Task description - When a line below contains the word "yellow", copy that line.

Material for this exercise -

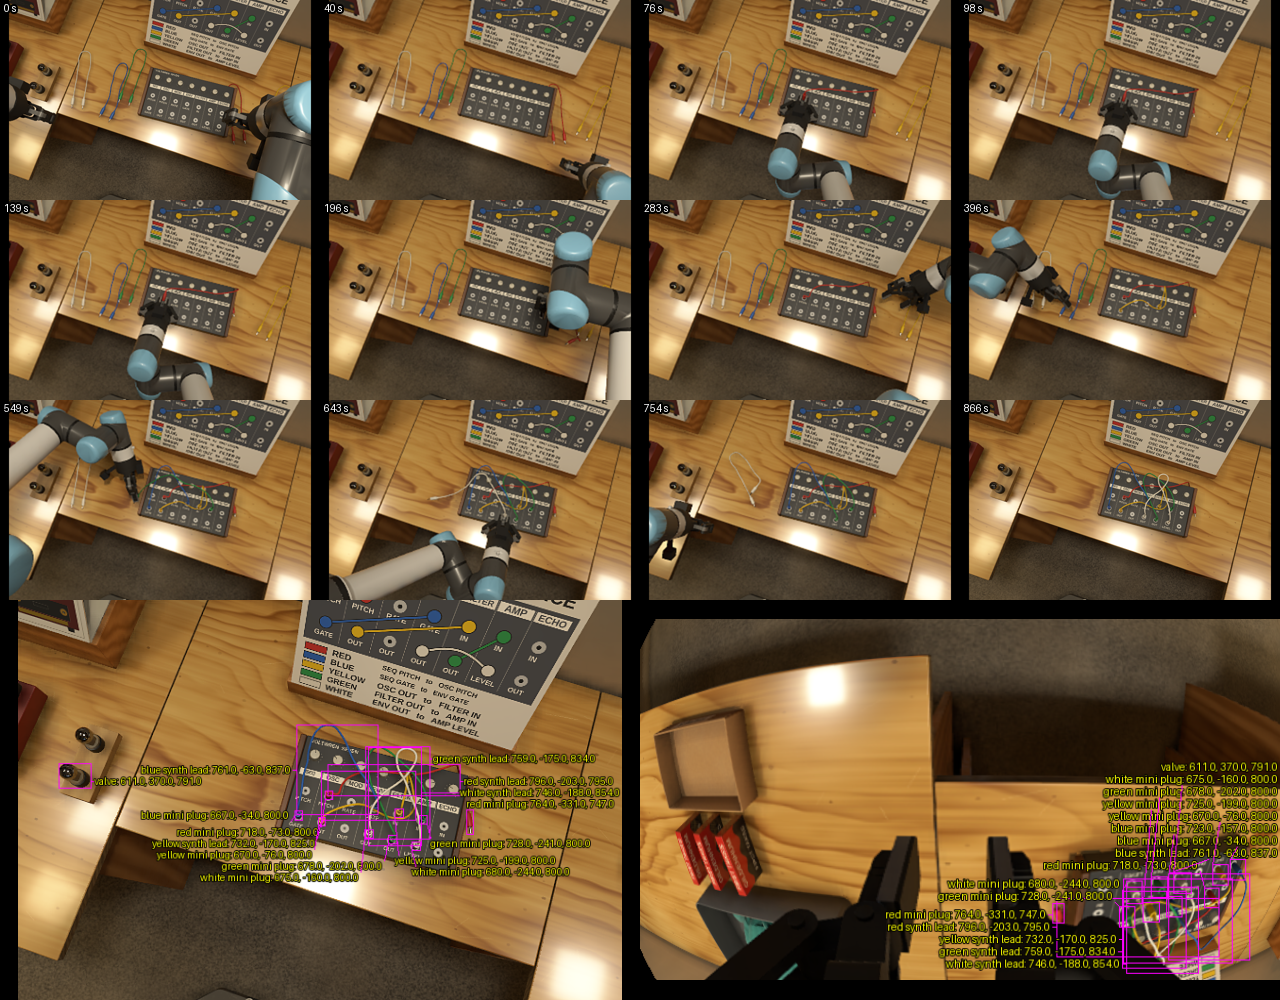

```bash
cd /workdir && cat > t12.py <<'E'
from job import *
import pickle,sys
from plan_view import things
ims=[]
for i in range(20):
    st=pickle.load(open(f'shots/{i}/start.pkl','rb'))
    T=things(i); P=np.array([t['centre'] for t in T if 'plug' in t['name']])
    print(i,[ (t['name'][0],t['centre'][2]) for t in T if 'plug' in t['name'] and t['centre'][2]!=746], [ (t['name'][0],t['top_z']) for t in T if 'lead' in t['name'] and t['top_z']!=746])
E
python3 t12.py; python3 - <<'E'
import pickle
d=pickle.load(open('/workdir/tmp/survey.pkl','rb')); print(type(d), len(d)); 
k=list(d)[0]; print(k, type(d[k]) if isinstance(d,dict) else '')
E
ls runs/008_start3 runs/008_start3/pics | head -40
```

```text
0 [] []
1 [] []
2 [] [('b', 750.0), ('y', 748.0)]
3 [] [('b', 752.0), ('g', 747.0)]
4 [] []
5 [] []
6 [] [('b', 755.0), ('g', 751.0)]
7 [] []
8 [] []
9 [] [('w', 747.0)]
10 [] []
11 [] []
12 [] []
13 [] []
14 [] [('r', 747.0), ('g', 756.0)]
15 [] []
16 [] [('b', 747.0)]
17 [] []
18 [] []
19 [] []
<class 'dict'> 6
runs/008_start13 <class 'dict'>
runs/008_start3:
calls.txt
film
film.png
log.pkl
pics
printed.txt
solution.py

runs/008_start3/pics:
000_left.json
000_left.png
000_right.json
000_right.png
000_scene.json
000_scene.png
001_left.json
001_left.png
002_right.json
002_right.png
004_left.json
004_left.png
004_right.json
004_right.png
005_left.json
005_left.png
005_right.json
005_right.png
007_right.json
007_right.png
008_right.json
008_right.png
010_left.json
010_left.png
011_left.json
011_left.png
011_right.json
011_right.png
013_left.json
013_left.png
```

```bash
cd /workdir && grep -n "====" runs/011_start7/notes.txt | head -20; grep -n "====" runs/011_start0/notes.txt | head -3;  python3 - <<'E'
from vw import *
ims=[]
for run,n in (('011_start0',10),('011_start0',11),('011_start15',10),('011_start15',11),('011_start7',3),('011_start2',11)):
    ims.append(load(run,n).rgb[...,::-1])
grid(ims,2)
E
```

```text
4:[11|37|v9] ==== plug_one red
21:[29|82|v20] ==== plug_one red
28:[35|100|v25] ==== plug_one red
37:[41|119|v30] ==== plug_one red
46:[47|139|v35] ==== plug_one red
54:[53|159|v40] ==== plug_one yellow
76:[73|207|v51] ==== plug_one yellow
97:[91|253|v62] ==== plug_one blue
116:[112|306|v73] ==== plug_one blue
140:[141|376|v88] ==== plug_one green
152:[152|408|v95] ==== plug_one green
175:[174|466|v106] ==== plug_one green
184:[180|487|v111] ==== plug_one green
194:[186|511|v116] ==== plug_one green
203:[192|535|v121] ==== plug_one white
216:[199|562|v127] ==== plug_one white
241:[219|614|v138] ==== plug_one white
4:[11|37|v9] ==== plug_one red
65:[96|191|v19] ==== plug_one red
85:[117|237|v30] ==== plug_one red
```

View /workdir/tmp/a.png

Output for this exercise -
54:[53|159|v40] ==== plug_one yellow
76:[73|207|v51] ==== plug_one yellow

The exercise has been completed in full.